After a few days Su & I had a difference of opinion over the next move. I desperately want to keep moving and exploring as there is still so much I want to see and do here and was planning to move onto the Perhentian Islands, further up the East Coast, famous for their stunning beaches and snorkelling. Whereas Su is getting tired of moving on every few days as it takes her longer to adjust to a place and she finds the process of moving and finding transport and accommodation mentally tiring, plus she read lots of reports about the rustic accommodation close to the jungle on the Perhentians and was worried about the stories of various unwanted wildlife finding its way into rooms! In the end the decision was made for us as we are in the middle of a 2-week school holiday and the buses and better accommodation were all booked, so we stayed here. And you know what, I've loved every second! We've got to know the place, where to find the best food, what sort of birds are around, the spot on the beach where the sun remains for the longest in the evening. And of course the locals, Jun & Trish, the Indonesian-Scottish owners of our guest house and their adorable daughter Yasmin are often around for a chat, we've met Sheela a few times, been to dinner with her and to her house for tea which Su bravely walked through long grass to reach, and of course we've met other travellers. And the whole village seems to know that Su doesn't like snakes, which they all seem to find amusing! The only annoyance has been the mosquitoes - we've run out of deet and can only buy natural stuff here which doesn't work for 10 minutes let alone the advertised 10 hours and we're covered in bites - irritating enough but when the mosquitoes carry malaria and dengue fever it's not funny and much as I hate using chemicals on my skin I'm desperate to get more deet.

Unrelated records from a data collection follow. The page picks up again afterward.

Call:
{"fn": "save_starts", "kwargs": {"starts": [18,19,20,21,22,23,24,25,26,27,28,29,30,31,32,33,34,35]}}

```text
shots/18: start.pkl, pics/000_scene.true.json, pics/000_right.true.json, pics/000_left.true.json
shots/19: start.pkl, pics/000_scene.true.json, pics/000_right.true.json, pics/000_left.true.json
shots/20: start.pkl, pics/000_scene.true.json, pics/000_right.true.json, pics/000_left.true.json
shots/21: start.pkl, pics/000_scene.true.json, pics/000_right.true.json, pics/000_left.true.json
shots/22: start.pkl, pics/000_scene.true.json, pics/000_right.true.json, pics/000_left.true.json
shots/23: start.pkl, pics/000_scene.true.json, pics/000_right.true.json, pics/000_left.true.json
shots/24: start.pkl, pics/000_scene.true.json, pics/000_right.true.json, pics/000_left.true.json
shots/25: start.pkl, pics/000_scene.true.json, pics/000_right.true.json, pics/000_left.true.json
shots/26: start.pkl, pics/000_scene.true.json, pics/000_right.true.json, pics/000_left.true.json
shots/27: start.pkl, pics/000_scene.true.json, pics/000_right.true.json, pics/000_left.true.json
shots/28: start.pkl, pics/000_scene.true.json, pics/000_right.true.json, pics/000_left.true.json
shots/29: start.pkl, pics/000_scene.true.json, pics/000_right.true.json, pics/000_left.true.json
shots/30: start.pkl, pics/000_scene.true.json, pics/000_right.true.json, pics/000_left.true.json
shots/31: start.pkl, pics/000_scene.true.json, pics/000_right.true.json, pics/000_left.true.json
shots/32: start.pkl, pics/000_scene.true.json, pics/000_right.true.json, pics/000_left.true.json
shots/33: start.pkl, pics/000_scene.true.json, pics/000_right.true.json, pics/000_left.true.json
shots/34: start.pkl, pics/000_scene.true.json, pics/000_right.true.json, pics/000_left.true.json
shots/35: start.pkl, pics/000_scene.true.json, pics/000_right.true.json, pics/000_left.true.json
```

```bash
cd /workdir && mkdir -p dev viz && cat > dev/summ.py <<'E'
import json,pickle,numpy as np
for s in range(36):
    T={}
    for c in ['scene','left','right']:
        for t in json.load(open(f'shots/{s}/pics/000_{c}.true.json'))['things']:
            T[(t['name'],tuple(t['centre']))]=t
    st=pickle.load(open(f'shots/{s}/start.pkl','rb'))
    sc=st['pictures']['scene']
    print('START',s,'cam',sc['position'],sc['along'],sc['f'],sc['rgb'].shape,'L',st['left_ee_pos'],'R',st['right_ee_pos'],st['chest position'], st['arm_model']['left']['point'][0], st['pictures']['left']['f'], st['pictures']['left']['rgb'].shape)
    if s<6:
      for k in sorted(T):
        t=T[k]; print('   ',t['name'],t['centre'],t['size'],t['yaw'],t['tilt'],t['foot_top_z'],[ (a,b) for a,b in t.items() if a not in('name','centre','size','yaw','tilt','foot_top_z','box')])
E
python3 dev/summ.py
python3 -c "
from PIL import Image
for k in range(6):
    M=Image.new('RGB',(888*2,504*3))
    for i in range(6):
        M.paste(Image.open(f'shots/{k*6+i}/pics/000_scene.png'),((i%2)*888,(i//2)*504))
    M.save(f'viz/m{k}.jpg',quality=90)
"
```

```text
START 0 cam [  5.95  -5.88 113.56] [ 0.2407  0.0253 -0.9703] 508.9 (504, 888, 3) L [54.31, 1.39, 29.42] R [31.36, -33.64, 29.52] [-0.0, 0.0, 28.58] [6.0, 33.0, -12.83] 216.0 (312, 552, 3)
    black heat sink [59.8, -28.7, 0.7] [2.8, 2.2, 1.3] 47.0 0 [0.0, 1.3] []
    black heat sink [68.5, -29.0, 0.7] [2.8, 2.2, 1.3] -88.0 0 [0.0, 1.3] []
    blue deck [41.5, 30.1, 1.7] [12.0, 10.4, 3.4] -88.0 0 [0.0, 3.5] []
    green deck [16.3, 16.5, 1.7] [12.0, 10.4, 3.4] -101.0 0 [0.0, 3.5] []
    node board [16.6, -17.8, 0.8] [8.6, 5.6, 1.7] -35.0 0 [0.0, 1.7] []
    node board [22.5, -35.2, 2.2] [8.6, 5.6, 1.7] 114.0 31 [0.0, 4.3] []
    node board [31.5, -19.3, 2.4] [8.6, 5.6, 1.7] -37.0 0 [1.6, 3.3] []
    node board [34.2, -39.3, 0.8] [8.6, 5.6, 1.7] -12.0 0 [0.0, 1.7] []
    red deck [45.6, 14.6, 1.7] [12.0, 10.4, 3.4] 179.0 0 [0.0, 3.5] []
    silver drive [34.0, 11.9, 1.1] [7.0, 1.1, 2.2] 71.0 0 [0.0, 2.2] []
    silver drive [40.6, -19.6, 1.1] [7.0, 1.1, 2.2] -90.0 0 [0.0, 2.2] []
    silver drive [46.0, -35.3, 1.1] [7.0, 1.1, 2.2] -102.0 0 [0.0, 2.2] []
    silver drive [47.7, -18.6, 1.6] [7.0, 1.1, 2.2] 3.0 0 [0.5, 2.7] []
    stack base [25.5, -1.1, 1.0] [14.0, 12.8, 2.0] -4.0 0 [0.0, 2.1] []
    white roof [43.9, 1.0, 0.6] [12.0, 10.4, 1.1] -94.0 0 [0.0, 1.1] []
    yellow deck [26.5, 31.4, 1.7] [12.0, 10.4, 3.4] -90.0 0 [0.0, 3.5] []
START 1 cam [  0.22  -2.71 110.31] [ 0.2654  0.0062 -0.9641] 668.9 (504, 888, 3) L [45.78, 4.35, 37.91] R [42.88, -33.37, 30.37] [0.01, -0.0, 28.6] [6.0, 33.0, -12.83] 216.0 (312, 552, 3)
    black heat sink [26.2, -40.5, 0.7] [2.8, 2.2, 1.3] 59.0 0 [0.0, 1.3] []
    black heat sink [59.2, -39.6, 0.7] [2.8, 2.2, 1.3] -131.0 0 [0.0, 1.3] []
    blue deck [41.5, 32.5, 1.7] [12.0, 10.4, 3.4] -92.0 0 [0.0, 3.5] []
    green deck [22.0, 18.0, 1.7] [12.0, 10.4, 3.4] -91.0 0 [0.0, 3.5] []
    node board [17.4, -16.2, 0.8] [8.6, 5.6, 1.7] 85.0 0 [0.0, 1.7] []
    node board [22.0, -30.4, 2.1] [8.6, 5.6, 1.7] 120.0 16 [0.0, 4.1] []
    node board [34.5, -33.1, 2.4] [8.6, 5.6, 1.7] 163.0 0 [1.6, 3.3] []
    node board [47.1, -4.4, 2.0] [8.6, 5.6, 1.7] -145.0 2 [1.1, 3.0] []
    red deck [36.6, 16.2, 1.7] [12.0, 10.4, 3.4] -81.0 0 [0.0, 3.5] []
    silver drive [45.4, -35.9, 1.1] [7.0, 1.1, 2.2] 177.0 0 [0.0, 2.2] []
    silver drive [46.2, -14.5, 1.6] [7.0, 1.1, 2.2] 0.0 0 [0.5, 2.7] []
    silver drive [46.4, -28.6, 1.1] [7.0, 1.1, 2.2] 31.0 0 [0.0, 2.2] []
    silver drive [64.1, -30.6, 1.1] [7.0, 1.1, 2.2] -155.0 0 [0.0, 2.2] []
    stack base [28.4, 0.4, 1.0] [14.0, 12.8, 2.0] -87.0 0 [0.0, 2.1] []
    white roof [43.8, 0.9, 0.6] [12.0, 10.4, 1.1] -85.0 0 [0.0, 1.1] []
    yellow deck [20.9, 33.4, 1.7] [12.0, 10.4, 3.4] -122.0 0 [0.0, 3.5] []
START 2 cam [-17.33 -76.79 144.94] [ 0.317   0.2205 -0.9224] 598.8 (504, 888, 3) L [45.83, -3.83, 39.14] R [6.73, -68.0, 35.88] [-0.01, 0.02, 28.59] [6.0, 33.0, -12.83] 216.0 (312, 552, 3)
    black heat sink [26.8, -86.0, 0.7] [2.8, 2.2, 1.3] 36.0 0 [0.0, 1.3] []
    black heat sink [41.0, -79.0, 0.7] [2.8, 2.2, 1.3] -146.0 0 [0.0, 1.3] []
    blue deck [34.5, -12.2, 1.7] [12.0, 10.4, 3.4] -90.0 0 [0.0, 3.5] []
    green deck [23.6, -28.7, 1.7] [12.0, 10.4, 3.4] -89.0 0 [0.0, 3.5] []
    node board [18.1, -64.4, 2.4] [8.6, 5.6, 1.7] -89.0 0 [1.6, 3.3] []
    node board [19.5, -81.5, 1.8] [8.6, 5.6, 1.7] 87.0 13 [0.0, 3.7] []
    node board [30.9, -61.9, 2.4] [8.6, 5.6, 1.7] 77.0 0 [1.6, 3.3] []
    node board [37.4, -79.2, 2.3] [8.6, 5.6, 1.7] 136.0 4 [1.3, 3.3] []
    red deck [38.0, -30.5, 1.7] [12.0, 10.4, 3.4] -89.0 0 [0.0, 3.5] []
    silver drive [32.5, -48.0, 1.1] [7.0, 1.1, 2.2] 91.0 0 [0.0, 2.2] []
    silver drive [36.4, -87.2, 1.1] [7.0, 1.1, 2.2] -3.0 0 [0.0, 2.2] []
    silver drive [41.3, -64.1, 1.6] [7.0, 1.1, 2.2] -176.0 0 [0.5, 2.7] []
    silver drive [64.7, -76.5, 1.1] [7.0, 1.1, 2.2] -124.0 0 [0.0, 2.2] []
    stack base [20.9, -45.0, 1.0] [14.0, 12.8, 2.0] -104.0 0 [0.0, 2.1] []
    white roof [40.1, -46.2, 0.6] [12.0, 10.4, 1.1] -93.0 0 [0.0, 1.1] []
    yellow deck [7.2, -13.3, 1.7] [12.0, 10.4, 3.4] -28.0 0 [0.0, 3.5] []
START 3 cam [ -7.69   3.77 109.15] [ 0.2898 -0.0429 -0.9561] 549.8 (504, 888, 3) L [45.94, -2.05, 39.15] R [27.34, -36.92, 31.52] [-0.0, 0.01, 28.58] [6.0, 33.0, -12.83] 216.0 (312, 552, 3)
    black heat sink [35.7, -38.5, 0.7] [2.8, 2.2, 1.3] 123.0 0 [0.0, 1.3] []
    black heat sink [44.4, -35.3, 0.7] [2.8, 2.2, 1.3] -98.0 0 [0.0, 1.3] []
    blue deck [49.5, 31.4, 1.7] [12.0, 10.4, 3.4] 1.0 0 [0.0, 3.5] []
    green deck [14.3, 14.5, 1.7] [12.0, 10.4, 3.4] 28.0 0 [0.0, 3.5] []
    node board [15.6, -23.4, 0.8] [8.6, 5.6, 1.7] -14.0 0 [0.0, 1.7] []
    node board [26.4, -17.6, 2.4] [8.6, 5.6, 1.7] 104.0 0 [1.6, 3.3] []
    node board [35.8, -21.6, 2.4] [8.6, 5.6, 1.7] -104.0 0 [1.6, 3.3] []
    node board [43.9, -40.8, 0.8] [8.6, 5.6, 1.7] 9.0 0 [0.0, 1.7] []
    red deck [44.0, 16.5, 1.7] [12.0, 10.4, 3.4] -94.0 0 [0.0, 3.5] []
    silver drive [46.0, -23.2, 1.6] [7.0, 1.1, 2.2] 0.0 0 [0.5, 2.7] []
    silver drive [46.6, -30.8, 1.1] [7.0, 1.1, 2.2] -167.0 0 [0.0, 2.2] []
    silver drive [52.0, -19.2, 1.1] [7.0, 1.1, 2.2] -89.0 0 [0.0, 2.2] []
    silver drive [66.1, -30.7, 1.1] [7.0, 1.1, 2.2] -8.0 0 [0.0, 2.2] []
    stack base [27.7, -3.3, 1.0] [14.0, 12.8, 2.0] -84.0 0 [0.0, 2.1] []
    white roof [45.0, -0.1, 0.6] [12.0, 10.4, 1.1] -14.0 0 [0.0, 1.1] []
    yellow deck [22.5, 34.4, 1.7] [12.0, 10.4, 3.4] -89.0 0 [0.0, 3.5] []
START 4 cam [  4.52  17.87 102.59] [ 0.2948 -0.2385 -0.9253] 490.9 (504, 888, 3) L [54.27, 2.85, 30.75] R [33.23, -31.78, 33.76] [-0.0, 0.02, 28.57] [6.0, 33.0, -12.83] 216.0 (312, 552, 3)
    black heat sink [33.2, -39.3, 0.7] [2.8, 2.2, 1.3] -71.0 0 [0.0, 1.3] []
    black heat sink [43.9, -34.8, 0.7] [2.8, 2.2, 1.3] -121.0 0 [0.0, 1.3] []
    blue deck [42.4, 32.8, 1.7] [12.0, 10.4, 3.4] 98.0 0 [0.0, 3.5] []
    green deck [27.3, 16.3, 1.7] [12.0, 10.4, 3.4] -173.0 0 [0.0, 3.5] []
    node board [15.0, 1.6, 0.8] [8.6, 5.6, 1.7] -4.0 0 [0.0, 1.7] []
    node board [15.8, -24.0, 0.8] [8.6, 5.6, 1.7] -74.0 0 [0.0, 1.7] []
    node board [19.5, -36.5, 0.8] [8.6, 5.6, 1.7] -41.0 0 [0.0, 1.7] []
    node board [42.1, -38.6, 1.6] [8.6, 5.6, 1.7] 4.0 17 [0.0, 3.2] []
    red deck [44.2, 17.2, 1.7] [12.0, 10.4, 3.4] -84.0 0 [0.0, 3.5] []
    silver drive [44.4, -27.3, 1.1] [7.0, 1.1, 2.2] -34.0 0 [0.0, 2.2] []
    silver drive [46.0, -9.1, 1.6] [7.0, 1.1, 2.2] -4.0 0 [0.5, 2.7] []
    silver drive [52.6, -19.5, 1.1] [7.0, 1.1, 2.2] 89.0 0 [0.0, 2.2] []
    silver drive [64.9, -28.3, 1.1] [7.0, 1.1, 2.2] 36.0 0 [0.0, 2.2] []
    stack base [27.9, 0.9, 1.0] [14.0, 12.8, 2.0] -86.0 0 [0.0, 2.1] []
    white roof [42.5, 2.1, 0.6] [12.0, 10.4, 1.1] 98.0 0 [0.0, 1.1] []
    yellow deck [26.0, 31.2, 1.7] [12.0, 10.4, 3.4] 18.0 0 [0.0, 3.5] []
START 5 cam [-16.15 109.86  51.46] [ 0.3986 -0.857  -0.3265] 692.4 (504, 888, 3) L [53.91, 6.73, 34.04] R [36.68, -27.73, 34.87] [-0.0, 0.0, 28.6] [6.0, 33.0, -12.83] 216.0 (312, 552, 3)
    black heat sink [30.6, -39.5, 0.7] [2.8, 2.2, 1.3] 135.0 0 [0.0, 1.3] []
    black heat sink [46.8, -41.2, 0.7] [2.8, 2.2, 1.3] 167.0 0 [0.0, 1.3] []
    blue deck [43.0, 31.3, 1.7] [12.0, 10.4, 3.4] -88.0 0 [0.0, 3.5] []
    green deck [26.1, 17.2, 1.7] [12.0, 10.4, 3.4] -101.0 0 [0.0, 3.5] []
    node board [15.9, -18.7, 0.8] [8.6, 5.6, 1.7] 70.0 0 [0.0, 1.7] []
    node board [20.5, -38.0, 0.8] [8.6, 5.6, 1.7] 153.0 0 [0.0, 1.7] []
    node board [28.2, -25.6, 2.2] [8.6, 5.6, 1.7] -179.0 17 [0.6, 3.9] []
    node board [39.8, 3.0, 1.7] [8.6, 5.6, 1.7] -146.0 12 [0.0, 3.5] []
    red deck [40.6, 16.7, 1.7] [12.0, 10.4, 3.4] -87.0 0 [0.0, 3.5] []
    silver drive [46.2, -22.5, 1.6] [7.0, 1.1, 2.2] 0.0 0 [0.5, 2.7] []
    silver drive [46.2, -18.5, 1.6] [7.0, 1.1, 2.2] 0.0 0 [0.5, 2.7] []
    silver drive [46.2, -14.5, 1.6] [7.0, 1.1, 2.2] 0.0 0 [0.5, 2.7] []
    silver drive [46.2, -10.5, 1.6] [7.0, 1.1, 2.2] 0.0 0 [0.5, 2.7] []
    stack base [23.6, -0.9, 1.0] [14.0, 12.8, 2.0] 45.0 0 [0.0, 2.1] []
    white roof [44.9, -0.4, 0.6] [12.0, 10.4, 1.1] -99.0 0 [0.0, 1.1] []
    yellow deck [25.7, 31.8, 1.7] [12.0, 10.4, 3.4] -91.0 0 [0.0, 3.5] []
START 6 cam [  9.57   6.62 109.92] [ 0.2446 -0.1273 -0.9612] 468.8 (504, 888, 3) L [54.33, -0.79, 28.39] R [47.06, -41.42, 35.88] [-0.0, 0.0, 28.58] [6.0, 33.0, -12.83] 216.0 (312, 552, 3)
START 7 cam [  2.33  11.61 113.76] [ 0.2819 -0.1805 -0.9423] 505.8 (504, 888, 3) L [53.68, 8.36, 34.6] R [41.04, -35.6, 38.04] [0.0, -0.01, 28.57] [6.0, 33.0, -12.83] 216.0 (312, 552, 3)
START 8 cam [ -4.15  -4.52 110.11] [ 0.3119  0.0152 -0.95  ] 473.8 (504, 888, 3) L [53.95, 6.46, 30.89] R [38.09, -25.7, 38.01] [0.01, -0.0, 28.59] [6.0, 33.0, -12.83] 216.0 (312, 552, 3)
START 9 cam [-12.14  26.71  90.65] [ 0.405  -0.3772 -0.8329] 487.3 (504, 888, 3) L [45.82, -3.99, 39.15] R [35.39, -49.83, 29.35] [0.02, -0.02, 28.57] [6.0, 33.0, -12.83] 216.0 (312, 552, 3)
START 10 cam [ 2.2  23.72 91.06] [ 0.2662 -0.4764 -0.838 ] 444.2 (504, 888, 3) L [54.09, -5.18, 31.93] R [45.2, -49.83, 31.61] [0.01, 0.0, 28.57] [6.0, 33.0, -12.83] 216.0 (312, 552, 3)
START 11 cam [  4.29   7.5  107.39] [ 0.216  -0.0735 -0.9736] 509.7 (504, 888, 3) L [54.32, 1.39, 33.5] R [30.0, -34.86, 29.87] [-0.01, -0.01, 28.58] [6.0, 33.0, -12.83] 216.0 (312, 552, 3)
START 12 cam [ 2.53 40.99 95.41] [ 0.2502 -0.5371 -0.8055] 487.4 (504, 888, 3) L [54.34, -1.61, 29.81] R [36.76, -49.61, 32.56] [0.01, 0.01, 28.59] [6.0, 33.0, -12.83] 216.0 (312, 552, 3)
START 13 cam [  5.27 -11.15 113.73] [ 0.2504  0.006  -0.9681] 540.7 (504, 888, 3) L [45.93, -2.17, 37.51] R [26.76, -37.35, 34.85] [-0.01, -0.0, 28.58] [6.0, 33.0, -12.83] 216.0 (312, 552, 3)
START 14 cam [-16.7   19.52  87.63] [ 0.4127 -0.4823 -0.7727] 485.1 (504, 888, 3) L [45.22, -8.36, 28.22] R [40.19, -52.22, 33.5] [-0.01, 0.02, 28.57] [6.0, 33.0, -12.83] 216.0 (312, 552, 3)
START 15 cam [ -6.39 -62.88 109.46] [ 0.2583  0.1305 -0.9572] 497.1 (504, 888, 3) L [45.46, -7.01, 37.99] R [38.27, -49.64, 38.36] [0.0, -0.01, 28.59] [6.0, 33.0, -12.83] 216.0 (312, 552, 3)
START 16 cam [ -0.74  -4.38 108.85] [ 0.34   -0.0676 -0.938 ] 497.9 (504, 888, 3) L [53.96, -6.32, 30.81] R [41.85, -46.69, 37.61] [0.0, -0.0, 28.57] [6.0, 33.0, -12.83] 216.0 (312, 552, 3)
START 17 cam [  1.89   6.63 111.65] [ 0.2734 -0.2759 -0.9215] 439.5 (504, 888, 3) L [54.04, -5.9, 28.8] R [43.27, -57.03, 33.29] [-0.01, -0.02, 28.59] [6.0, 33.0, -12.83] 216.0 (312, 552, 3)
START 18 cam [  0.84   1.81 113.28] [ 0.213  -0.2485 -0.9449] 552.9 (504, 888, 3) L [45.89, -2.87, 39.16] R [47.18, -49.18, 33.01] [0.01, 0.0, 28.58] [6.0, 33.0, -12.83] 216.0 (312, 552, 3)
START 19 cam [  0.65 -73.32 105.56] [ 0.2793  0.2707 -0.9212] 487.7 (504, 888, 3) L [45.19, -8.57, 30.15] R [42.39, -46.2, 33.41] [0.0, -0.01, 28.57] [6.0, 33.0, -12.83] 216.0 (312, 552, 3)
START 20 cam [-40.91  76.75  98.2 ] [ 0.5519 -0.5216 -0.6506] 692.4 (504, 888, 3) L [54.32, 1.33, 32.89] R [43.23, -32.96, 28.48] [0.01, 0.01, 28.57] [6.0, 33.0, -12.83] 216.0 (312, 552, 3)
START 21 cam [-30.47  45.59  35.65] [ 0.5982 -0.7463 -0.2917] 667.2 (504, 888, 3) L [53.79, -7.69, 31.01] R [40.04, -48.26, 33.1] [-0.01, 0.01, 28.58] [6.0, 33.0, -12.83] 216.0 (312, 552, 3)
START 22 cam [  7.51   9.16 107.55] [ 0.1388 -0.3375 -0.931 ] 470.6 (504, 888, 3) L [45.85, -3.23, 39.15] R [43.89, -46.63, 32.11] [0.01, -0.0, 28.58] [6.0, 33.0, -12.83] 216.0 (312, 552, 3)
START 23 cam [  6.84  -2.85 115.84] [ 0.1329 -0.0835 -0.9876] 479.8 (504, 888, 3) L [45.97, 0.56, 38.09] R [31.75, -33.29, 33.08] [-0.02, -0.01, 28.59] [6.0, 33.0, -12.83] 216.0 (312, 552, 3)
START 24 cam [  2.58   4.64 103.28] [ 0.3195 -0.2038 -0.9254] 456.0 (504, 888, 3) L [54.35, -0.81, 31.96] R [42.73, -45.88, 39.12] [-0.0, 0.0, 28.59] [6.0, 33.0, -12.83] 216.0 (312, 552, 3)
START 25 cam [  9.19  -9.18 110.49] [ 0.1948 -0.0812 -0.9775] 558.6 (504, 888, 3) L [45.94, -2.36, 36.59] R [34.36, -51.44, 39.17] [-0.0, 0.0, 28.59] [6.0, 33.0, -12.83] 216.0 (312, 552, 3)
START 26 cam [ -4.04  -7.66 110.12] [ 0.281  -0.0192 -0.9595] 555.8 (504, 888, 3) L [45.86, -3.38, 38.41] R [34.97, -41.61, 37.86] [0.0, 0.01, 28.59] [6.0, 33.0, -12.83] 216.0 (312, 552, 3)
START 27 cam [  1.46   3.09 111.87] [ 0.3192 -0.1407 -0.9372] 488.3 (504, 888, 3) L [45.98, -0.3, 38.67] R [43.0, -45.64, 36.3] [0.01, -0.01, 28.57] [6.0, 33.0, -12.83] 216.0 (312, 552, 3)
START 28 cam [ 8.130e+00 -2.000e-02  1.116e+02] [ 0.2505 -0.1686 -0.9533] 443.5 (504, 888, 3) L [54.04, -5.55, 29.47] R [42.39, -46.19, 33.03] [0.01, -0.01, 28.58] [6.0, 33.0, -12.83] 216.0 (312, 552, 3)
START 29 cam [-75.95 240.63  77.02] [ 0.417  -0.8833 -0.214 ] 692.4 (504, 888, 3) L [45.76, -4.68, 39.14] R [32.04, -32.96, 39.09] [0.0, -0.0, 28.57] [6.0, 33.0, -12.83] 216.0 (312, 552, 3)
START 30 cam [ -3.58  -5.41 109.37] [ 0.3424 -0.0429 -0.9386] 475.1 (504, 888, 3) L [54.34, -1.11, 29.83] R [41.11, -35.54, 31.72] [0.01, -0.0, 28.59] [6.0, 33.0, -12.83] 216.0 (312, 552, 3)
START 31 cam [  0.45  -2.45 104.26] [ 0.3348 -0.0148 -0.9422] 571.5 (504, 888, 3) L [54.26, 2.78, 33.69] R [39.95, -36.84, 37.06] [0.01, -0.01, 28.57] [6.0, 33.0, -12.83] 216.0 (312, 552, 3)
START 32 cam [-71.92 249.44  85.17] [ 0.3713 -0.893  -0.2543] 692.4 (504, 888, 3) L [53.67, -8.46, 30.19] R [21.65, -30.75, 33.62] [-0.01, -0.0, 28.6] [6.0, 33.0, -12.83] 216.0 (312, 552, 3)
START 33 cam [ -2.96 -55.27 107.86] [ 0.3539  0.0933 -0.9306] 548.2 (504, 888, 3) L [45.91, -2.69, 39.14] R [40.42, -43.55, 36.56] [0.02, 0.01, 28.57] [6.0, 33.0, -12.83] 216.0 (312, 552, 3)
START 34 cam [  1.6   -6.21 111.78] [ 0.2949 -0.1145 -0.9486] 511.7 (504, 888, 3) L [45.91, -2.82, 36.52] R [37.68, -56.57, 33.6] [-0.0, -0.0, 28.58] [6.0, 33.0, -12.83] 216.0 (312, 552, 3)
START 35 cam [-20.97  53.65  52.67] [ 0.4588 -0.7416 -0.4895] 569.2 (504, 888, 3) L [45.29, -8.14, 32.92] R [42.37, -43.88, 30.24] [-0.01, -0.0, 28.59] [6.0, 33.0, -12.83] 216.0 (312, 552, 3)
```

But anyway, I've rambled on for far longer than I intended. Tomorrow it's time to leave - we're moving up to Kota Bharu where we'll stop for a couple of nights to check out the excellent market and then we'll cross the border back into Thailand and head to the islands!
Be in touch soon, with love, Jo & Su, xxx
nb - had a further problem with the computers last night as the website refused to load once I'd typed all of this into to Word and then the power disappeared for the rest of the day. So tomorrow is now today if you see what I mean & we're actually in Kota Bharu!